3.1 Obtain Estimated Distribution Parameters

In Section 2.4, we mentioned that EBM can be used as a generative model and we need to know \(S, \theta, \phi\) and \(k_j\).

First, we obtained \(S, \theta, \phi\) from Chen et al. (2016):

Figure 3.1: Theta and Phi from Chen’s Paper
Figure 3.2: S from Chen’s Paper

This is our estimation:

import pandas as pd 
import numpy as np 
import matplotlib.pyplot as plt 
import json 
import scipy.stats as stats
from typing import List, Optional, Tuple, Dict
import os 
import seaborn as sns
import altair as alt 
Code
all_ten_biomarker_names = np.array([
    'MMSE', 'ADAS', 'AB', 'P-Tau', 'HIP-FCI', 
    'HIP-GMI', 'AVLT-Sum', 'PCC-FCI', 'FUS-GMI', 'FUS-FCI'])
# in the order above
# cyan, normal
phi_means = [28, -6, 250, -25, 5, 0.4, 40, 12, 0.6, -10]
# black, abnormal
theta_means = [22, -20, 150, -50, -5, 0.3, 20, 5, 0.5, -20]
# cyan, normal
phi_std_times_three = [2, 4, 150, 50, 5, 0.7, 45, 12, 0.2, 10]
phi_stds = [std_dev/3 for std_dev in phi_std_times_three]
# black, abnormal
theta_std_times_three = [8, 12, 50, 100, 20, 1, 20, 10, 0.2, 18]
theta_stds = [std_dev/3 for std_dev in theta_std_times_three]

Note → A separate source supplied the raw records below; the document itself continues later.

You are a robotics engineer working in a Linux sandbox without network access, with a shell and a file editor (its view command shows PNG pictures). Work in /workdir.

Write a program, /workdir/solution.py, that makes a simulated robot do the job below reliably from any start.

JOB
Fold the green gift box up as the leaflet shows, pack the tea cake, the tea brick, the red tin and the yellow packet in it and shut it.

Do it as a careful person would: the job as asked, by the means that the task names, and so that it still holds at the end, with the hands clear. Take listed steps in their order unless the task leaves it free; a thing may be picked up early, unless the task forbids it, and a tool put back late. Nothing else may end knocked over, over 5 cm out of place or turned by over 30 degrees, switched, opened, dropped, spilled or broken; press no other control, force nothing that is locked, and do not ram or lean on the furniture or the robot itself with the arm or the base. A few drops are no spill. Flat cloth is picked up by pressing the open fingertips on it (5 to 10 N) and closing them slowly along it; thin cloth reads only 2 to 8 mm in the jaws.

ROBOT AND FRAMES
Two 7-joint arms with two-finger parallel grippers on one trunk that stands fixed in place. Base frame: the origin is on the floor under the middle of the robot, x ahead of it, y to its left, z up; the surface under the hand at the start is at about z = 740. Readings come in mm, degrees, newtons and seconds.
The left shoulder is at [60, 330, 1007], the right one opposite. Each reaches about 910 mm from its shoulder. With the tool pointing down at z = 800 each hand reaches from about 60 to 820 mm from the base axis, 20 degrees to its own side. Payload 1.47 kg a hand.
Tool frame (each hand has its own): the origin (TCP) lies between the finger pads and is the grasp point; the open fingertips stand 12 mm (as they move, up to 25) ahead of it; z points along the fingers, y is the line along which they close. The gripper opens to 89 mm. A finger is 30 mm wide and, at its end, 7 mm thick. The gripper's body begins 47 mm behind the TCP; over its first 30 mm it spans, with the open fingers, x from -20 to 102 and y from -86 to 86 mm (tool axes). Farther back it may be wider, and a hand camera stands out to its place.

# to get the real_theta_phi means and stds
hashmap_of_dicts = {}
for i, biomarker in enumerate(all_ten_biomarker_names):
    dic = {}
    # dic = {"biomarker": biomarker}
    dic['theta_mean'] = theta_means[i]
    dic['theta_std'] = theta_stds[i]
    dic['phi_mean'] = phi_means[i]
    dic['phi_std'] = phi_stds[i]
    hashmap_of_dicts[biomarker] = dic 
hashmap_of_dicts

real_theta_phi = pd.DataFrame(hashmap_of_dicts).transpose().reset_index(names=['biomarker'])
real_theta_phi
biomarker theta_mean theta_std phi_mean phi_std
0 MMSE 22.0 2.666667 28.0 0.666667
1 ADAS -20.0 4.000000 -6.0 1.333333
2 AB 150.0 16.666667 250.0 50.000000
3 P-Tau -50.0 33.333333 -25.0 16.666667
4 HIP-FCI -5.0 6.666667 5.0 1.666667
5 HIP-GMI 0.3 0.333333 0.4 0.233333
6 AVLT-Sum 20.0 6.666667 40.0 15.000000
7 PCC-FCI 5.0 3.333333 12.0 4.000000
8 FUS-GMI 0.5 0.066667 0.6 0.066667
9 FUS-FCI -20.0 6.000000 -10.0 3.333333

Store the parameters to a JSON file:

with open('files/real_theta_phi.json', 'w') as fp:
    json.dump(hashmap_of_dicts, fp)
Code
biomarkers = all_ten_biomarker_names
n_biomarkers = len(biomarkers)

def plot_distribution_pair(ax, mu1, sigma1, mu2, sigma2, title):
    """mu1, sigma1: theta
    mu2, sigma2: phi
    """
    xmin = min(mu1 - 4*sigma1, mu2-4*sigma2)
    xmax = max(mu1 + 4*sigma1, mu2 + 4*sigma2)
    x = np.linspace(xmin, xmax, 1000)
    y1 = stats.norm.pdf(x, loc = mu1, scale = sigma1)
    y2 = stats.norm.pdf(x, loc = mu2, scale = sigma2)
    ax.plot(x, y1, label = "Abnormal", color = "black")
    ax.plot(x, y2, label = "Normal", color = "cyan")
    ax.fill_between(x, y1, alpha = 0.3, color = "black")
    ax.fill_between(x, y2, alpha = 0.3, color = "cyan")
    ax.set_title(title)
    ax.legend()

fig, axes = plt.subplots(2, n_biomarkers//2, figsize=(20, 10))
for i, biomarker in enumerate(biomarkers):
    ax = axes.flatten()[i] 
    mu1, sigma1, mu2, sigma2 = real_theta_phi[
        real_theta_phi.biomarker == biomarker].reset_index().iloc[0, :][2:].values
    plot_distribution_pair(
        ax, mu1, sigma1, mu2, sigma2, title = biomarker)
Figure 3.3: evaluate theta and phi estimations

You can compare this to Figure 3.1.

3.2 The Generating Process

In the following, we explain our data generation process.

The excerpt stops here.